Mirror symmetry
The image you see in a mirror is not real – quite obviously so, since it will have a watch on its right arm if you have a watch on your left arm! It is what is called a virtual image. Your brain interprets the light reaching your eyes as having travelled in a straight line from its source, when in fact it has travelled along a 'crooked' line – it has been reflected from the surface of the mirror. So your brain 'sees' an image the same distance 'inside' (or behind) the mirror as you are standing from the mirror.
The fact that the reflected light is interpreted as having travelled in a straight line from 'inside' the mirror is what changes the handedness of the image your brain 'sees'.
Before the mid-1950s, scientists believed that nature was 'mirror symmetric' – that the laws of physics should not have an intrinsic handedness.

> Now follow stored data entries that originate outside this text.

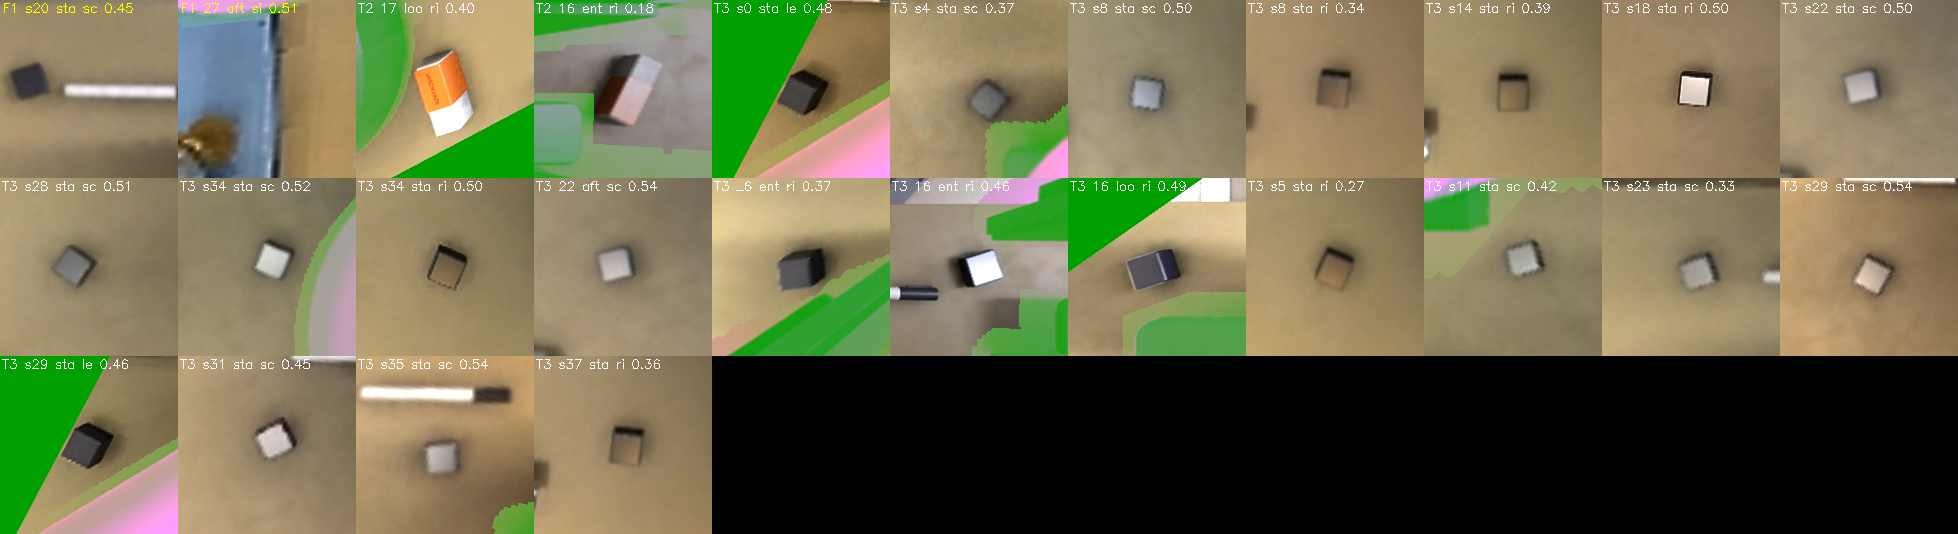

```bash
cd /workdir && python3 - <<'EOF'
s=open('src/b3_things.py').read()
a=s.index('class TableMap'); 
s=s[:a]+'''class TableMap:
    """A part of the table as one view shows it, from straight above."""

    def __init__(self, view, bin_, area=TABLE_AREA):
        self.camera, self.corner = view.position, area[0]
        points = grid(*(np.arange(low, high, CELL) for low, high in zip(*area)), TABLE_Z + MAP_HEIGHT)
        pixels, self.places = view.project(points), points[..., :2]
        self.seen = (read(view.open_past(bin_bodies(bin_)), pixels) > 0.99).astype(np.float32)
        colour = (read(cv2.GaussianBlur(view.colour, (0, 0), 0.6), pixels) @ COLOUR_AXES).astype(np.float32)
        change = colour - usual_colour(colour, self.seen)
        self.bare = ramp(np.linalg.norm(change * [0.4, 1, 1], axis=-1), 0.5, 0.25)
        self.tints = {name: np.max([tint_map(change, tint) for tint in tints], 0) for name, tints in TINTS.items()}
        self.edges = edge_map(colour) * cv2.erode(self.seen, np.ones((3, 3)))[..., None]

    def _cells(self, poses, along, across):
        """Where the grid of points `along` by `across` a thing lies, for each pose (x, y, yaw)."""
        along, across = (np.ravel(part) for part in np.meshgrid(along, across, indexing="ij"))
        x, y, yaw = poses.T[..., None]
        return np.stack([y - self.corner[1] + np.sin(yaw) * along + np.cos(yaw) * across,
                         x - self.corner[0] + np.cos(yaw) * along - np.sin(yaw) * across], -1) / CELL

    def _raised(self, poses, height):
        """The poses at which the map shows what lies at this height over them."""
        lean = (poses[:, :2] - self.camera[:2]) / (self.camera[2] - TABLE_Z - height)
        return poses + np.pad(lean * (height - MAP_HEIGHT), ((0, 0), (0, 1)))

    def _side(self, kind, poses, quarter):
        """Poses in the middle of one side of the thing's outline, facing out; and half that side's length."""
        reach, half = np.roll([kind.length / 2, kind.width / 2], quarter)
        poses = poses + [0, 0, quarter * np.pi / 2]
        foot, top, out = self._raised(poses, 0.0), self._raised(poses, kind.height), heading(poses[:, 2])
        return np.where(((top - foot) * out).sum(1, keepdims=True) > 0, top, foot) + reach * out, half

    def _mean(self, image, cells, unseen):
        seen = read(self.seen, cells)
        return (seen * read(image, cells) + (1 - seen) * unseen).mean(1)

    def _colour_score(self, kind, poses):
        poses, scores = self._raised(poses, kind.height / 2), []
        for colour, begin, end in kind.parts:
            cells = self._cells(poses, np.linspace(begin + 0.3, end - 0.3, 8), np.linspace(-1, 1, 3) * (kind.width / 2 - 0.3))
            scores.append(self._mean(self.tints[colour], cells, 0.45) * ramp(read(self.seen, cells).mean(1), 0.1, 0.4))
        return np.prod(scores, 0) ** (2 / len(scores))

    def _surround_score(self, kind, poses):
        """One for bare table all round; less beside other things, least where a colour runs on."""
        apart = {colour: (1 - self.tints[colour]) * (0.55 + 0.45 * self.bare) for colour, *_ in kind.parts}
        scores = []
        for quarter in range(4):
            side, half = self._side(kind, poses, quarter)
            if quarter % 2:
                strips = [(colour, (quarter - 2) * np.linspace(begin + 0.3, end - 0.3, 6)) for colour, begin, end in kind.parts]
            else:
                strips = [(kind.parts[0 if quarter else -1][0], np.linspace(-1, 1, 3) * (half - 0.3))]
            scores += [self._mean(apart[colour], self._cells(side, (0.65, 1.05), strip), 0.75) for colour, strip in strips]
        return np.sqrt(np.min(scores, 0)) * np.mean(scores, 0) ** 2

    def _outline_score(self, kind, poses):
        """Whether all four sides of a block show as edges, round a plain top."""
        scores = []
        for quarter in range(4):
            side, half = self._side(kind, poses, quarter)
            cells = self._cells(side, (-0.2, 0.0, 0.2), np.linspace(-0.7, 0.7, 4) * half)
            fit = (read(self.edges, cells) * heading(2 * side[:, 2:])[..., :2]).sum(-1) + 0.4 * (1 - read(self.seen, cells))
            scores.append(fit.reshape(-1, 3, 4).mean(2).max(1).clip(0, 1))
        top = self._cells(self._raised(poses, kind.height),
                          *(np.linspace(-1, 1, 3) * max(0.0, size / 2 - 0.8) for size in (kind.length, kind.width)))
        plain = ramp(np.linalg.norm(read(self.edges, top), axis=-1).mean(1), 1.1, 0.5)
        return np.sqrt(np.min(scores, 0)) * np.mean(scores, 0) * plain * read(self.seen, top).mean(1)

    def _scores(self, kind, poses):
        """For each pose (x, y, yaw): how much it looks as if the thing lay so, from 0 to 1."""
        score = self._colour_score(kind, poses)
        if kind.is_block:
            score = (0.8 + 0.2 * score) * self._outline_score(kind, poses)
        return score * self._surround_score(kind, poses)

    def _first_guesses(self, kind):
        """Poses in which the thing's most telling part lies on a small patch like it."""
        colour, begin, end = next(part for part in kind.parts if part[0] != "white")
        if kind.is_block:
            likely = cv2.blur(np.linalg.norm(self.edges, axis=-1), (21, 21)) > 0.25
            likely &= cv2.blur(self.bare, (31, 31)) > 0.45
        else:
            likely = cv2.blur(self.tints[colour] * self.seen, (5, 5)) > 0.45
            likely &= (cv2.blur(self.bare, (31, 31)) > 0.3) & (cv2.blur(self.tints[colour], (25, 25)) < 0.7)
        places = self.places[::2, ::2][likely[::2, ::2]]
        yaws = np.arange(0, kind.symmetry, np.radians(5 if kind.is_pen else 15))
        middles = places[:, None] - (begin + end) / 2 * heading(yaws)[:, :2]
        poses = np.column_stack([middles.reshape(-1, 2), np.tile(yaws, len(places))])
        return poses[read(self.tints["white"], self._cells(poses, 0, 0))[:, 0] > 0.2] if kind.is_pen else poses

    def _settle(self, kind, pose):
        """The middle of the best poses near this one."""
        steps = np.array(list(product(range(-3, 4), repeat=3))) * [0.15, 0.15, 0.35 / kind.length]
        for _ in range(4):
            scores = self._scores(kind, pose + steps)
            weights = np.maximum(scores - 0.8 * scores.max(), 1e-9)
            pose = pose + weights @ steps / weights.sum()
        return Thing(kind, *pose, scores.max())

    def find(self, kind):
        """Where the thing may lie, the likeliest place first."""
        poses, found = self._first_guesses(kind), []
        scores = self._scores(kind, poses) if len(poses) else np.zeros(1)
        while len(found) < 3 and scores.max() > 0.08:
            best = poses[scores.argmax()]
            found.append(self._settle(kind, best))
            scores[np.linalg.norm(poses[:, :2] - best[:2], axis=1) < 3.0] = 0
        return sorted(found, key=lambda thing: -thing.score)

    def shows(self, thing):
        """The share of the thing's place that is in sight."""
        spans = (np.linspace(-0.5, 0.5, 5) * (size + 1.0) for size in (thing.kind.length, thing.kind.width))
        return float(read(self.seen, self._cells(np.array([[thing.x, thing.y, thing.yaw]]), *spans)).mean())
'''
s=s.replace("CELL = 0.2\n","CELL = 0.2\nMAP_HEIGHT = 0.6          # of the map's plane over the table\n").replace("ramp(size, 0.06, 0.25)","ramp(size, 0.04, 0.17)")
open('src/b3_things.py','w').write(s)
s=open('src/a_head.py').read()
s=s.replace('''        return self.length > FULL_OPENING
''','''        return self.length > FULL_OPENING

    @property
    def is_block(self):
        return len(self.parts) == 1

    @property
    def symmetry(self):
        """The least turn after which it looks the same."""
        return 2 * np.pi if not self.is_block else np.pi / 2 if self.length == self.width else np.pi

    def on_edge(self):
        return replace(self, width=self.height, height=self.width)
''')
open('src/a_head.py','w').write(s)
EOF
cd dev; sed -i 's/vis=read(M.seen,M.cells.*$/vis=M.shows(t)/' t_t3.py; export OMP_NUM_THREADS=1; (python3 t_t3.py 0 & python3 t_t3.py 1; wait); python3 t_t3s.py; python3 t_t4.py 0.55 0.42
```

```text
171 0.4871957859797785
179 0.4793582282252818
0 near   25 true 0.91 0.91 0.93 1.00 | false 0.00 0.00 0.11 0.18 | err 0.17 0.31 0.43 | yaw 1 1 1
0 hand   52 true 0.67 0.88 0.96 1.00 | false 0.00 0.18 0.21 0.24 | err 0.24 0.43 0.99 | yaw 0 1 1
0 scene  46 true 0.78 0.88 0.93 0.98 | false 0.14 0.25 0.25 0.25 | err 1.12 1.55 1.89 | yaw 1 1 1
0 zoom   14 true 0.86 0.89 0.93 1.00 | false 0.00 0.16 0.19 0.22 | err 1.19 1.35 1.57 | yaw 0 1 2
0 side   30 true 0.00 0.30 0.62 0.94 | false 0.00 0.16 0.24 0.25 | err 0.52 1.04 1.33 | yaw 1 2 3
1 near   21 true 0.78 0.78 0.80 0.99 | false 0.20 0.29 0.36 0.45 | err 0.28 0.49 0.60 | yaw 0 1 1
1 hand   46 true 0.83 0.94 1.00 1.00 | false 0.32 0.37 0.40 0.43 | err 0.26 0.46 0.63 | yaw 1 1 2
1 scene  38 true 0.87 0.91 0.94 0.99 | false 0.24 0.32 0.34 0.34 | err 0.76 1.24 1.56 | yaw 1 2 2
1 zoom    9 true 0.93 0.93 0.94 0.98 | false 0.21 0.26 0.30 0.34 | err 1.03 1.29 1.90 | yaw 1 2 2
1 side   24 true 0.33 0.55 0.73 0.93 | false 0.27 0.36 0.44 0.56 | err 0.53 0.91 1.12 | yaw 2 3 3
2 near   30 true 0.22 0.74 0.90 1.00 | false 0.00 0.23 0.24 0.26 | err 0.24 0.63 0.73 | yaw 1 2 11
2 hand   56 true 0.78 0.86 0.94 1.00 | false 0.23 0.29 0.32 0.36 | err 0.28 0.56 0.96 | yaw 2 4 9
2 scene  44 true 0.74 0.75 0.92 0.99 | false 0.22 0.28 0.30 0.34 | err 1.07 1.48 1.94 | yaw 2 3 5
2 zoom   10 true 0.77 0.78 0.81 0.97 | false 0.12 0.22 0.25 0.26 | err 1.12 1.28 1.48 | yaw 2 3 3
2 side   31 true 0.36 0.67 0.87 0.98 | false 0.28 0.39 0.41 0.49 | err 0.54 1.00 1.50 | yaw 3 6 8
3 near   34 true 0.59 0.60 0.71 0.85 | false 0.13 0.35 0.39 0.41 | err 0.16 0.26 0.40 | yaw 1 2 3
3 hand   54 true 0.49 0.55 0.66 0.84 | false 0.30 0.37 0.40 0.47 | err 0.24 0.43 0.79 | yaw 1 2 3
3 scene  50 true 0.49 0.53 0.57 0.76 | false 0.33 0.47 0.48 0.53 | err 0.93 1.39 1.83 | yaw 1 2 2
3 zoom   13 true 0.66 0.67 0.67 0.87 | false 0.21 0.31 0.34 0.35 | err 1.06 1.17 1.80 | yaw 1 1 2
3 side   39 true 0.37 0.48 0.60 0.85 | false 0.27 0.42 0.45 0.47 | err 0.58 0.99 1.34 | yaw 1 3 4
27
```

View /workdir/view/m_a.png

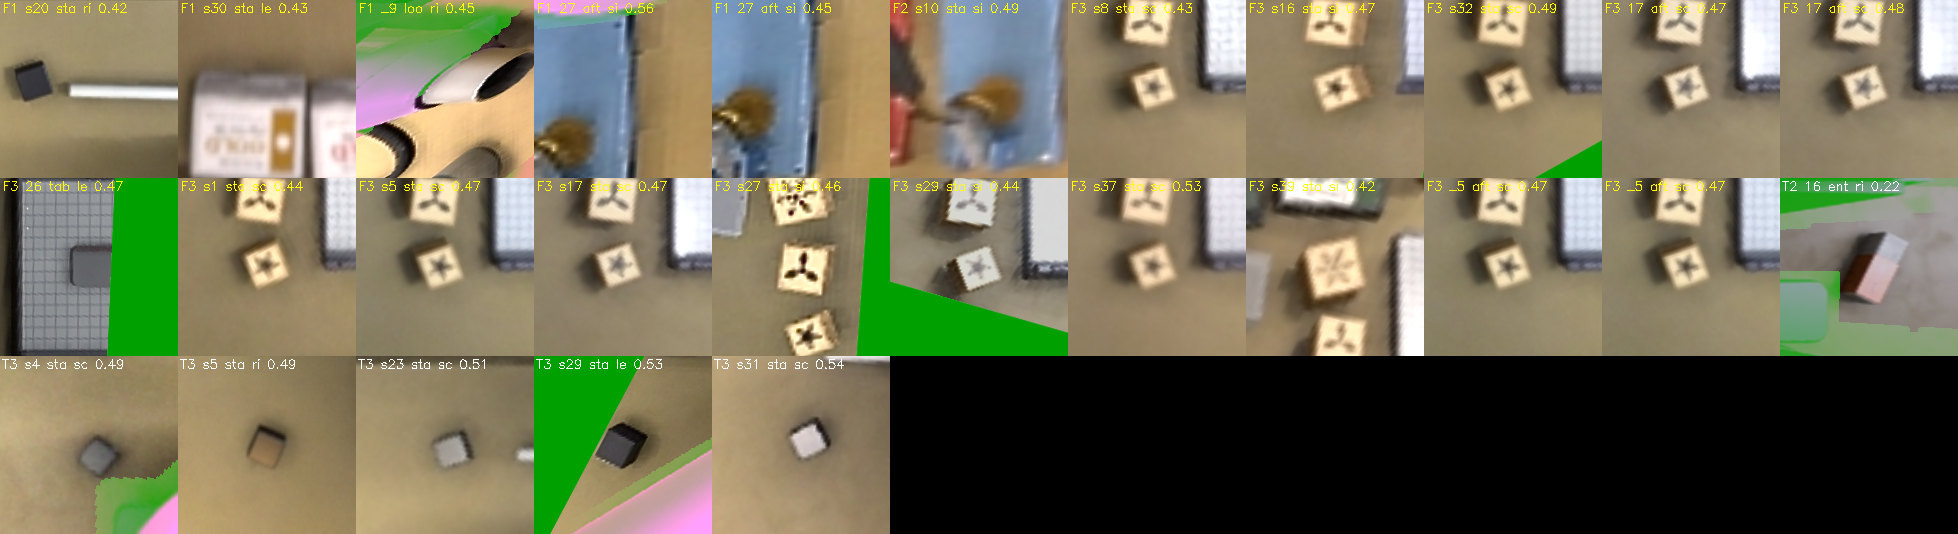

In other words, they believed that if you were viewing an elementary particle interaction in a darkened room, you could not tell whether you were viewing the real process, or the image of the real process in a mirror. However, evidence emerged to suggest that one of the four fundamental interactions between elementary particles, namely the weak interaction, could in fact distinguish left from right.
An experiment confirming this suspicion was carried out in 1958 by a female physicist, Chien-Shiung Wu. Prior to the experiment, the Nobel Prize-winning Italian physicist Wolfgang Pauli had stated, "I do not believe that the Lord is a weak left-hander, and I am ready to bet a very high sum that the experiments will give symmetric results." He lost his money!
Antimatter
All matter in the Universe is built up from a relatively small number of elementary particles, which include quarks (the constituents of protons and neutrons) and electrons (which, together with protons and neutrons, make up atoms). Associated with each elementary particle is an 'antiparticle' which also occurs in nature. The antiparticle has the same mass as the particle, but has the opposite charge.
A particle and an antiparticle can combine (or "annihilate") to produce a photon, or a particle of light. Conversely, a particle-antiparticle pair can be produced from a photon. So there is a type of symmetry between particles and antiparticles in these processes. However, for some reason not yet entirely explainable, processes that occurred shortly after the creation of the Universe in the Big Bang resulted in a greater number of particles than antiparticles. This is why we see most matter in the Universe made up of protons, neutrons and electrons rather than antiprotons, antineutrons and positrons (the name given to antielectrons).
There is no evidence to suggest that some parts of the Universe contain a preponderance of particles while other parts contain a preponderance of antiparticles – which is probably lucky, as if our Earth happened to venture into a region of the Universe with a preponderance of antiparticles, we may all end up as photons (light)!
Superfluid
One of the most puzzling phenomena observed in the first part of the 20th century was the behaviour of helium at very low temperatures – with 'very low' meaning just two degrees above ABSOLUTE zero (-271ºC). At these temperatures, the density of helium remains constant independent of temperature, but does not solidify. Normal liquids do not do this.
But the most significant and bizarre observation is that at these really cold temperatures, helium will conduct heat better than ANY metal, and shows NO viscosity. The complete absence of viscosity means that the helium can flow without friction – a hallmark of superfluidity.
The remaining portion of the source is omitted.